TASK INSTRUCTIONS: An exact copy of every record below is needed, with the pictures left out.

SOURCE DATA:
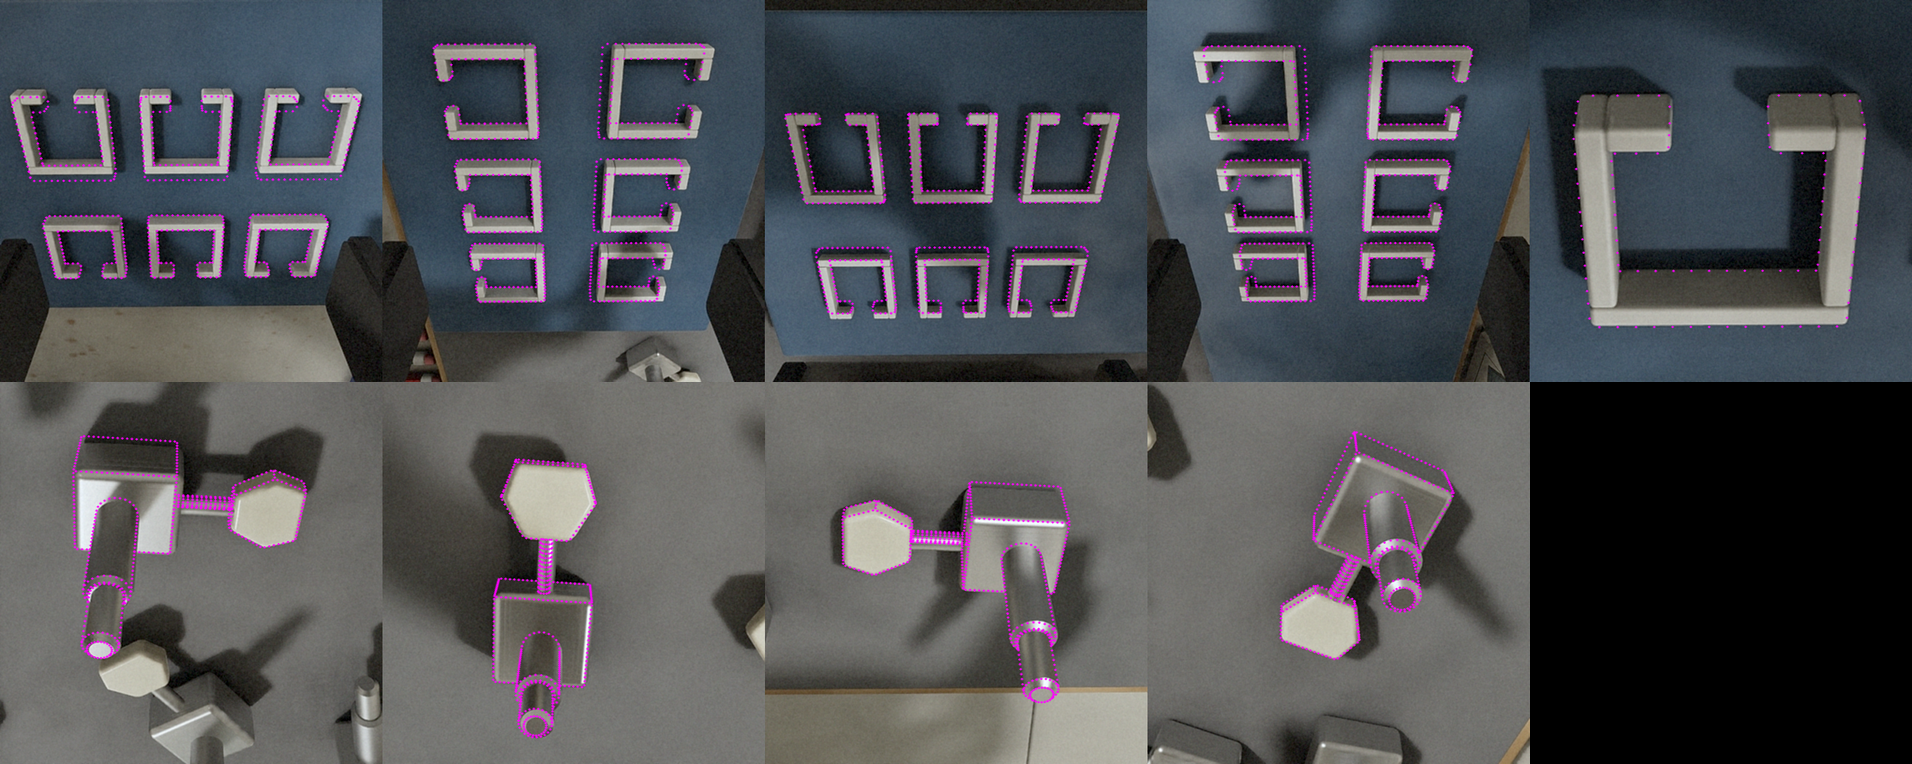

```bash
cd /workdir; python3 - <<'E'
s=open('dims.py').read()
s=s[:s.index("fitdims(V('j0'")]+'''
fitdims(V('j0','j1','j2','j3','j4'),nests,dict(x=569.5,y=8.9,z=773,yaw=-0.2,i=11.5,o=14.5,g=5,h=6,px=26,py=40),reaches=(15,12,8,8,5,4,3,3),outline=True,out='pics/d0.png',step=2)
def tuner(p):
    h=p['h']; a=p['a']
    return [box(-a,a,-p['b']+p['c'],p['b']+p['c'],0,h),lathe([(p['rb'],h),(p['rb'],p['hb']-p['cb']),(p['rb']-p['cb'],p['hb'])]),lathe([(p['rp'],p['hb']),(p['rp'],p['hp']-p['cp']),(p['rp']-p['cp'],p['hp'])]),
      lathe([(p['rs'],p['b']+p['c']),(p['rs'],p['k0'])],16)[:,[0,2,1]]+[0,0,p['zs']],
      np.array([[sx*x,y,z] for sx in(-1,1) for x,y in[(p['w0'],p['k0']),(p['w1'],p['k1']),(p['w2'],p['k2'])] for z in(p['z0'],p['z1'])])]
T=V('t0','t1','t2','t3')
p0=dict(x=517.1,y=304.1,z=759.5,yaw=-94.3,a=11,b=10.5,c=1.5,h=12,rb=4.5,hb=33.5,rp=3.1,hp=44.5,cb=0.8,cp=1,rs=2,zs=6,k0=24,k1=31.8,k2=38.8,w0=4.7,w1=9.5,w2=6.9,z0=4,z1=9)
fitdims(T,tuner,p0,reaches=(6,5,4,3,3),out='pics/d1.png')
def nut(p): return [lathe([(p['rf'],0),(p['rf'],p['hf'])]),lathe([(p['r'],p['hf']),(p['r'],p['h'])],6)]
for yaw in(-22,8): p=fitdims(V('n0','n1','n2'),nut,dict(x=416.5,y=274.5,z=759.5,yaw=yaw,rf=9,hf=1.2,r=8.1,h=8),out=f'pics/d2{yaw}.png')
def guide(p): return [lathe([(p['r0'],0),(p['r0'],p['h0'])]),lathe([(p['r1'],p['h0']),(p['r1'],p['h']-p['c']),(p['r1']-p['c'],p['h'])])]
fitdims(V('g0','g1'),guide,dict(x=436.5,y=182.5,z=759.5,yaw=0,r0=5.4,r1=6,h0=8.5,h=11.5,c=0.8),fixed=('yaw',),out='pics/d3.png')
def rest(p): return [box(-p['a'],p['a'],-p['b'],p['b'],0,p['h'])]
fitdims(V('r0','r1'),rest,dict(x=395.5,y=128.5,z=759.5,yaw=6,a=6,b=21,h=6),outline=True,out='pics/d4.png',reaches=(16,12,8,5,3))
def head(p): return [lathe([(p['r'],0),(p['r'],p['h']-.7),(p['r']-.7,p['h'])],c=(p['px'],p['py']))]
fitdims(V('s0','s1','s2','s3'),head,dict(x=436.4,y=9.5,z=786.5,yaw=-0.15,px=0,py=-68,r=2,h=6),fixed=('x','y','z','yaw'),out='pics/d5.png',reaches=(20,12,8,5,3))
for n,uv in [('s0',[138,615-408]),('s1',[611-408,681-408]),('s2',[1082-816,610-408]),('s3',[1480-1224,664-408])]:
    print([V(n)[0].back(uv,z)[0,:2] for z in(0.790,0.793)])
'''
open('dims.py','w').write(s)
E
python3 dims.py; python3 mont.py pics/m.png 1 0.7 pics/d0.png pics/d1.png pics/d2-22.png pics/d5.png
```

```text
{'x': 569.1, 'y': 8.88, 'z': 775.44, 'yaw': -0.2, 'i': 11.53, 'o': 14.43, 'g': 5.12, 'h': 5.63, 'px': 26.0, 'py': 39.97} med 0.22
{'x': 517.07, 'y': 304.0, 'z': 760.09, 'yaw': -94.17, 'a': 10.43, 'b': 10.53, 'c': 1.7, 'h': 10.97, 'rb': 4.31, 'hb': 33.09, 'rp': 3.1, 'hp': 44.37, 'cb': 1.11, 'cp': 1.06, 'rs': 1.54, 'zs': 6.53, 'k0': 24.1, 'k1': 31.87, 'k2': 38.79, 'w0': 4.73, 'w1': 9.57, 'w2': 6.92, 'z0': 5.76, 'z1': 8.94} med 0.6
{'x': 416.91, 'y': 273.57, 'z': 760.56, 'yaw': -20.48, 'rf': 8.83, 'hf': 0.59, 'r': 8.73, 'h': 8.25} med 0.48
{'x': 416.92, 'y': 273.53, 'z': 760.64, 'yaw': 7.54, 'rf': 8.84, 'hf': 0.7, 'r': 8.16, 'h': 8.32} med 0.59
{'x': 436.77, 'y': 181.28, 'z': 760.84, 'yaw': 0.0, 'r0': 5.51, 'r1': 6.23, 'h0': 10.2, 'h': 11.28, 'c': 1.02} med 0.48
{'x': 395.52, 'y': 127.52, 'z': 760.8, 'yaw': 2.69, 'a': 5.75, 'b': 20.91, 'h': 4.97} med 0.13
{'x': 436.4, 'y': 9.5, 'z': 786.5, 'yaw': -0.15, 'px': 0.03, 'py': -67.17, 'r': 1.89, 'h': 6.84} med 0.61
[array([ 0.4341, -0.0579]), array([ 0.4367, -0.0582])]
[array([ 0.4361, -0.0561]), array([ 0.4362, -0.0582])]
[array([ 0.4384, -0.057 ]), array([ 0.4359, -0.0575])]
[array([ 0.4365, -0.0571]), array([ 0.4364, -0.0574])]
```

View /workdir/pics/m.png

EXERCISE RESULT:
```bash
cd /workdir; python3 - <<'E'
s=open('dims.py').read()
s=s[:s.index("fitdims(V('j0'")]+'''
fitdims(V('j0','j1','j2','j3','j4'),nests,dict(x=569.5,y=8.9,z=773,yaw=-0.2,i=11.5,o=14.5,g=5,h=6,px=26,py=40),reaches=(15,12,8,8,5,4,3,3),outline=True,out='pics/d0.png',step=2)
def tuner(p):
    h=p['h']; a=p['a']
    return [box(-a,a,-p['b']+p['c'],p['b']+p['c'],0,h),lathe([(p['rb'],h),(p['rb'],p['hb']-p['cb']),(p['rb']-p['cb'],p['hb'])]),lathe([(p['rp'],p['hb']),(p['rp'],p['hp']-p['cp']),(p['rp']-p['cp'],p['hp'])]),
      lathe([(p['rs'],p['b']+p['c']),(p['rs'],p['k0'])],16)[:,[0,2,1]]+[0,0,p['zs']],
      np.array([[sx*x,y,z] for sx in(-1,1) for x,y in[(p['w0'],p['k0']),(p['w1'],p['k1']),(p['w2'],p['k2'])] for z in(p['z0'],p['z1'])])]
T=V('t0','t1','t2','t3')
p0=dict(x=517.1,y=304.1,z=759.5,yaw=-94.3,a=11,b=10.5,c=1.5,h=12,rb=4.5,hb=33.5,rp=3.1,hp=44.5,cb=0.8,cp=1,rs=2,zs=6,k0=24,k1=31.8,k2=38.8,w0=4.7,w1=9.5,w2=6.9,z0=4,z1=9)
fitdims(T,tuner,p0,reaches=(6,5,4,3,3),out='pics/d1.png')
def nut(p): return [lathe([(p['rf'],0),(p['rf'],p['hf'])]),lathe([(p['r'],p['hf']),(p['r'],p['h'])],6)]
for yaw in(-22,8): p=fitdims(V('n0','n1','n2'),nut,dict(x=416.5,y=274.5,z=759.5,yaw=yaw,rf=9,hf=1.2,r=8.1,h=8),out=f'pics/d2{yaw}.png')
def guide(p): return [lathe([(p['r0'],0),(p['r0'],p['h0'])]),lathe([(p['r1'],p['h0']),(p['r1'],p['h']-p['c']),(p['r1']-p['c'],p['h'])])]
fitdims(V('g0','g1'),guide,dict(x=436.5,y=182.5,z=759.5,yaw=0,r0=5.4,r1=6,h0=8.5,h=11.5,c=0.8),fixed=('yaw',),out='pics/d3.png')
def rest(p): return [box(-p['a'],p['a'],-p['b'],p['b'],0,p['h'])]
fitdims(V('r0','r1'),rest,dict(x=395.5,y=128.5,z=759.5,yaw=6,a=6,b=21,h=6),outline=True,out='pics/d4.png',reaches=(16,12,8,5,3))
def head(p): return [lathe([(p['r'],0),(p['r'],p['h']-.7),(p['r']-.7,p['h'])],c=(p['px'],p['py']))]
fitdims(V('s0','s1','s2','s3'),head,dict(x=436.4,y=9.5,z=786.5,yaw=-0.15,px=0,py=-68,r=2,h=6),fixed=('x','y','z','yaw'),out='pics/d5.png',reaches=(20,12,8,5,3))
for n,uv in [('s0',[138,615-408]),('s1',[611-408,681-408]),('s2',[1082-816,610-408]),('s3',[1480-1224,664-408])]:
    print([V(n)[0].back(uv,z)[0,:2] for z in(0.790,0.793)])
'''
open('dims.py','w').write(s)
E
python3 dims.py; python3 mont.py pics/m.png 1 0.7 pics/d0.png pics/d1.png pics/d2-22.png pics/d5.png
```

```text
{'x': 569.1, 'y': 8.88, 'z': 775.44, 'yaw': -0.2, 'i': 11.53, 'o': 14.43, 'g': 5.12, 'h': 5.63, 'px': 26.0, 'py': 39.97} med 0.22
{'x': 517.07, 'y': 304.0, 'z': 760.09, 'yaw': -94.17, 'a': 10.43, 'b': 10.53, 'c': 1.7, 'h': 10.97, 'rb': 4.31, 'hb': 33.09, 'rp': 3.1, 'hp': 44.37, 'cb': 1.11, 'cp': 1.06, 'rs': 1.54, 'zs': 6.53, 'k0': 24.1, 'k1': 31.87, 'k2': 38.79, 'w0': 4.73, 'w1': 9.57, 'w2': 6.92, 'z0': 5.76, 'z1': 8.94} med 0.6
{'x': 416.91, 'y': 273.57, 'z': 760.56, 'yaw': -20.48, 'rf': 8.83, 'hf': 0.59, 'r': 8.73, 'h': 8.25} med 0.48
{'x': 416.92, 'y': 273.53, 'z': 760.64, 'yaw': 7.54, 'rf': 8.84, 'hf': 0.7, 'r': 8.16, 'h': 8.32} med 0.59
{'x': 436.77, 'y': 181.28, 'z': 760.84, 'yaw': 0.0, 'r0': 5.51, 'r1': 6.23, 'h0': 10.2, 'h': 11.28, 'c': 1.02} med 0.48
{'x': 395.52, 'y': 127.52, 'z': 760.8, 'yaw': 2.69, 'a': 5.75, 'b': 20.91, 'h': 4.97} med 0.13
{'x': 436.4, 'y': 9.5, 'z': 786.5, 'yaw': -0.15, 'px': 0.03, 'py': -67.17, 'r': 1.89, 'h': 6.84} med 0.61
[array([ 0.4341, -0.0579]), array([ 0.4367, -0.0582])]
[array([ 0.4361, -0.0561]), array([ 0.4362, -0.0582])]
[array([ 0.4384, -0.057 ]), array([ 0.4359, -0.0575])]
[array([ 0.4365, -0.0571]), array([ 0.4364, -0.0574])]
```

View /workdir/pics/m.png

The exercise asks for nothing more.